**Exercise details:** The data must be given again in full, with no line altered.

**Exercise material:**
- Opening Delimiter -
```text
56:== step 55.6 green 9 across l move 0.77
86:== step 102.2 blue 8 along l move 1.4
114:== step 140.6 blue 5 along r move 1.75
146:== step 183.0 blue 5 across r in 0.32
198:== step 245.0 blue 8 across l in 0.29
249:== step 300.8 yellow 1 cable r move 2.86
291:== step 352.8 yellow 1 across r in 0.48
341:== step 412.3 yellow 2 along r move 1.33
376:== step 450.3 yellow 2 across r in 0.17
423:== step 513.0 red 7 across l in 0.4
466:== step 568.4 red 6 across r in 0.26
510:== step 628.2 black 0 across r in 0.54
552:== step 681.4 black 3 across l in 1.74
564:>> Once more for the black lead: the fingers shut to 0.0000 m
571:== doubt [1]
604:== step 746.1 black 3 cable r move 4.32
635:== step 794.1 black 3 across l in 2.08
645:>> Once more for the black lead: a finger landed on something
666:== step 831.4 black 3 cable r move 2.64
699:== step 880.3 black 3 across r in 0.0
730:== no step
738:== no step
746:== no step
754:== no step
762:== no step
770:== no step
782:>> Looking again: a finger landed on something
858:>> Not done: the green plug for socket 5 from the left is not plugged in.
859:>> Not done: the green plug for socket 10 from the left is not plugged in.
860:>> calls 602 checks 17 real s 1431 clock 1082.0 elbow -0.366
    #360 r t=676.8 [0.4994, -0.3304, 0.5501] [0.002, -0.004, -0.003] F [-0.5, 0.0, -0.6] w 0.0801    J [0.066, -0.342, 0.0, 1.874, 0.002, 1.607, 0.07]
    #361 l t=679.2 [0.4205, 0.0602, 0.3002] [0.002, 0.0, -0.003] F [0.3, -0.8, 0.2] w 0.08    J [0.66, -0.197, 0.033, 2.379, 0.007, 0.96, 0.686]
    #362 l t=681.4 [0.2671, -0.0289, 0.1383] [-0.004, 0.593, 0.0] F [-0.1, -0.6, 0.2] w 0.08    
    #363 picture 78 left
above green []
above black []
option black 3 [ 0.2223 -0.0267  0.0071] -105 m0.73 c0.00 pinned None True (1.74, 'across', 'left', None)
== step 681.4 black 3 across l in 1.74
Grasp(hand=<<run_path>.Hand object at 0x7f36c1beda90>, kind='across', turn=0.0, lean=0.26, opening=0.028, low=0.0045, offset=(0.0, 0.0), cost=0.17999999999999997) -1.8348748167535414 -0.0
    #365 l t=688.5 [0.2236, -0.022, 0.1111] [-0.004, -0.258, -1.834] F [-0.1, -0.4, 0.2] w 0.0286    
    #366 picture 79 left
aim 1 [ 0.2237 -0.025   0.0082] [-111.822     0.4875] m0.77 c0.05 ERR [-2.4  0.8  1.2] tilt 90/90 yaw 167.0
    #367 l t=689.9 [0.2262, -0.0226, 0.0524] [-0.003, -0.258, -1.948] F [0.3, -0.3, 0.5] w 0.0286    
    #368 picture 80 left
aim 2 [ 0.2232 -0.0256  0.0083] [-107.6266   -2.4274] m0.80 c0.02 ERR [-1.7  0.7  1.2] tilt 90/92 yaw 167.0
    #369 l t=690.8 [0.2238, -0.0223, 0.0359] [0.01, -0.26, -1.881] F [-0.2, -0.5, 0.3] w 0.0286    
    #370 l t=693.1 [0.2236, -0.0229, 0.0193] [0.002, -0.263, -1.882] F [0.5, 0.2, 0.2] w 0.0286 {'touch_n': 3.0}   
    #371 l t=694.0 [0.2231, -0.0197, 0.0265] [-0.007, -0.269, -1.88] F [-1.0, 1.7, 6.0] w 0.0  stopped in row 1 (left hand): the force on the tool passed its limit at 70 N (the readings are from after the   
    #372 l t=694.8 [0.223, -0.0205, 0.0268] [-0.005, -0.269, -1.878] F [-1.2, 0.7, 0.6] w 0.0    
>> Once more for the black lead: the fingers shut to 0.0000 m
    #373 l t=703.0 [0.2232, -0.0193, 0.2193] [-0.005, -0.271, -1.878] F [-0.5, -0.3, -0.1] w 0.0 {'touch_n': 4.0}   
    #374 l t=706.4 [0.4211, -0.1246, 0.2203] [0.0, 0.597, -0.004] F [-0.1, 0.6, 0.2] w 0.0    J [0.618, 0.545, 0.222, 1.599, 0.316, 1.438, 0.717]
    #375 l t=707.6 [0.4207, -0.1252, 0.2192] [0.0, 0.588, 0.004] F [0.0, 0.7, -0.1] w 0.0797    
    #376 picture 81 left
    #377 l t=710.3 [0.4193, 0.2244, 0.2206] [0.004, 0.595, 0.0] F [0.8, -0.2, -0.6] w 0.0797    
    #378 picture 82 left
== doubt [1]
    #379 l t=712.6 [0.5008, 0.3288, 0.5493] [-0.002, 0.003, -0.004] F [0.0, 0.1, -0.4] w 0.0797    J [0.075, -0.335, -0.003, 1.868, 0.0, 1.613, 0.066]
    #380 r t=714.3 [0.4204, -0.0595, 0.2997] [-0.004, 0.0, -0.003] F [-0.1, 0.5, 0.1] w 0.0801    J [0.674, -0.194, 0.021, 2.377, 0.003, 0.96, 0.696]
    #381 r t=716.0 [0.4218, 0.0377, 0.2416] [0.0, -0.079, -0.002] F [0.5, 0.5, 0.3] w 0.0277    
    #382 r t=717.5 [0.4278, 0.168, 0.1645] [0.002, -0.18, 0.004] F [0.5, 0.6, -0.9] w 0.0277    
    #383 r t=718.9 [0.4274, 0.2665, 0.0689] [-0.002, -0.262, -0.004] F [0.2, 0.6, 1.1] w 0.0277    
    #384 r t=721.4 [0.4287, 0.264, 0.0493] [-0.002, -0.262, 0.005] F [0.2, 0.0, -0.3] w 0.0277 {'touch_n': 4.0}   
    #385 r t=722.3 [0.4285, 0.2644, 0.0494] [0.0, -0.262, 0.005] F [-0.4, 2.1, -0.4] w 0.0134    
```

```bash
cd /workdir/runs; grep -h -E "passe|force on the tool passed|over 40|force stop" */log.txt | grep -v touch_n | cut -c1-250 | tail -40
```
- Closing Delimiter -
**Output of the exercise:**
```text
56:== step 55.6 green 9 across l move 0.77
86:== step 102.2 blue 8 along l move 1.4
114:== step 140.6 blue 5 along r move 1.75
146:== step 183.0 blue 5 across r in 0.32
198:== step 245.0 blue 8 across l in 0.29
249:== step 300.8 yellow 1 cable r move 2.86
291:== step 352.8 yellow 1 across r in 0.48
341:== step 412.3 yellow 2 along r move 1.33
376:== step 450.3 yellow 2 across r in 0.17
423:== step 513.0 red 7 across l in 0.4
466:== step 568.4 red 6 across r in 0.26
510:== step 628.2 black 0 across r in 0.54
552:== step 681.4 black 3 across l in 1.74
564:>> Once more for the black lead: the fingers shut to 0.0000 m
571:== doubt [1]
604:== step 746.1 black 3 cable r move 4.32
635:== step 794.1 black 3 across l in 2.08
645:>> Once more for the black lead: a finger landed on something
666:== step 831.4 black 3 cable r move 2.64
699:== step 880.3 black 3 across r in 0.0
730:== no step
738:== no step
746:== no step
754:== no step
762:== no step
770:== no step
782:>> Looking again: a finger landed on something
858:>> Not done: the green plug for socket 5 from the left is not plugged in.
859:>> Not done: the green plug for socket 10 from the left is not plugged in.
860:>> calls 602 checks 17 real s 1431 clock 1082.0 elbow -0.366
    #360 r t=676.8 [0.4994, -0.3304, 0.5501] [0.002, -0.004, -0.003] F [-0.5, 0.0, -0.6] w 0.0801    J [0.066, -0.342, 0.0, 1.874, 0.002, 1.607, 0.07]
    #361 l t=679.2 [0.4205, 0.0602, 0.3002] [0.002, 0.0, -0.003] F [0.3, -0.8, 0.2] w 0.08    J [0.66, -0.197, 0.033, 2.379, 0.007, 0.96, 0.686]
    #362 l t=681.4 [0.2671, -0.0289, 0.1383] [-0.004, 0.593, 0.0] F [-0.1, -0.6, 0.2] w 0.08    
    #363 picture 78 left
above green []
above black []
option black 3 [ 0.2223 -0.0267  0.0071] -105 m0.73 c0.00 pinned None True (1.74, 'across', 'left', None)
== step 681.4 black 3 across l in 1.74
Grasp(hand=<<run_path>.Hand object at 0x7f36c1beda90>, kind='across', turn=0.0, lean=0.26, opening=0.028, low=0.0045, offset=(0.0, 0.0), cost=0.17999999999999997) -1.8348748167535414 -0.0
    #365 l t=688.5 [0.2236, -0.022, 0.1111] [-0.004, -0.258, -1.834] F [-0.1, -0.4, 0.2] w 0.0286    
    #366 picture 79 left
aim 1 [ 0.2237 -0.025   0.0082] [-111.822     0.4875] m0.77 c0.05 ERR [-2.4  0.8  1.2] tilt 90/90 yaw 167.0
    #367 l t=689.9 [0.2262, -0.0226, 0.0524] [-0.003, -0.258, -1.948] F [0.3, -0.3, 0.5] w 0.0286    
    #368 picture 80 left
aim 2 [ 0.2232 -0.0256  0.0083] [-107.6266   -2.4274] m0.80 c0.02 ERR [-1.7  0.7  1.2] tilt 90/92 yaw 167.0
    #369 l t=690.8 [0.2238, -0.0223, 0.0359] [0.01, -0.26, -1.881] F [-0.2, -0.5, 0.3] w 0.0286    
    #370 l t=693.1 [0.2236, -0.0229, 0.0193] [0.002, -0.263, -1.882] F [0.5, 0.2, 0.2] w 0.0286 {'touch_n': 3.0}   
    #371 l t=694.0 [0.2231, -0.0197, 0.0265] [-0.007, -0.269, -1.88] F [-1.0, 1.7, 6.0] w 0.0  stopped in row 1 (left hand): the force on the tool passed its limit at 70 N (the readings are from after the   
    #372 l t=694.8 [0.223, -0.0205, 0.0268] [-0.005, -0.269, -1.878] F [-1.2, 0.7, 0.6] w 0.0    
>> Once more for the black lead: the fingers shut to 0.0000 m
    #373 l t=703.0 [0.2232, -0.0193, 0.2193] [-0.005, -0.271, -1.878] F [-0.5, -0.3, -0.1] w 0.0 {'touch_n': 4.0}   
    #374 l t=706.4 [0.4211, -0.1246, 0.2203] [0.0, 0.597, -0.004] F [-0.1, 0.6, 0.2] w 0.0    J [0.618, 0.545, 0.222, 1.599, 0.316, 1.438, 0.717]
    #375 l t=707.6 [0.4207, -0.1252, 0.2192] [0.0, 0.588, 0.004] F [0.0, 0.7, -0.1] w 0.0797    
    #376 picture 81 left
    #377 l t=710.3 [0.4193, 0.2244, 0.2206] [0.004, 0.595, 0.0] F [0.8, -0.2, -0.6] w 0.0797    
    #378 picture 82 left
== doubt [1]
    #379 l t=712.6 [0.5008, 0.3288, 0.5493] [-0.002, 0.003, -0.004] F [0.0, 0.1, -0.4] w 0.0797    J [0.075, -0.335, -0.003, 1.868, 0.0, 1.613, 0.066]
    #380 r t=714.3 [0.4204, -0.0595, 0.2997] [-0.004, 0.0, -0.003] F [-0.1, 0.5, 0.1] w 0.0801    J [0.674, -0.194, 0.021, 2.377, 0.003, 0.96, 0.696]
    #381 r t=716.0 [0.4218, 0.0377, 0.2416] [0.0, -0.079, -0.002] F [0.5, 0.5, 0.3] w 0.0277    
    #382 r t=717.5 [0.4278, 0.168, 0.1645] [0.002, -0.18, 0.004] F [0.5, 0.6, -0.9] w 0.0277    
    #383 r t=718.9 [0.4274, 0.2665, 0.0689] [-0.002, -0.262, -0.004] F [0.2, 0.6, 1.1] w 0.0277    
    #384 r t=721.4 [0.4287, 0.264, 0.0493] [-0.002, -0.262, 0.005] F [0.2, 0.0, -0.3] w 0.0277 {'touch_n': 4.0}   
    #385 r t=722.3 [0.4285, 0.2644, 0.0494] [0.0, -0.262, 0.005] F [-0.4, 2.1, -0.4] w 0.0134    
```

```bash
cd /workdir/runs; grep -h -E "passe|force on the tool passed|over 40|force stop" */log.txt | grep -v touch_n | cut -c1-250 | tail -40
```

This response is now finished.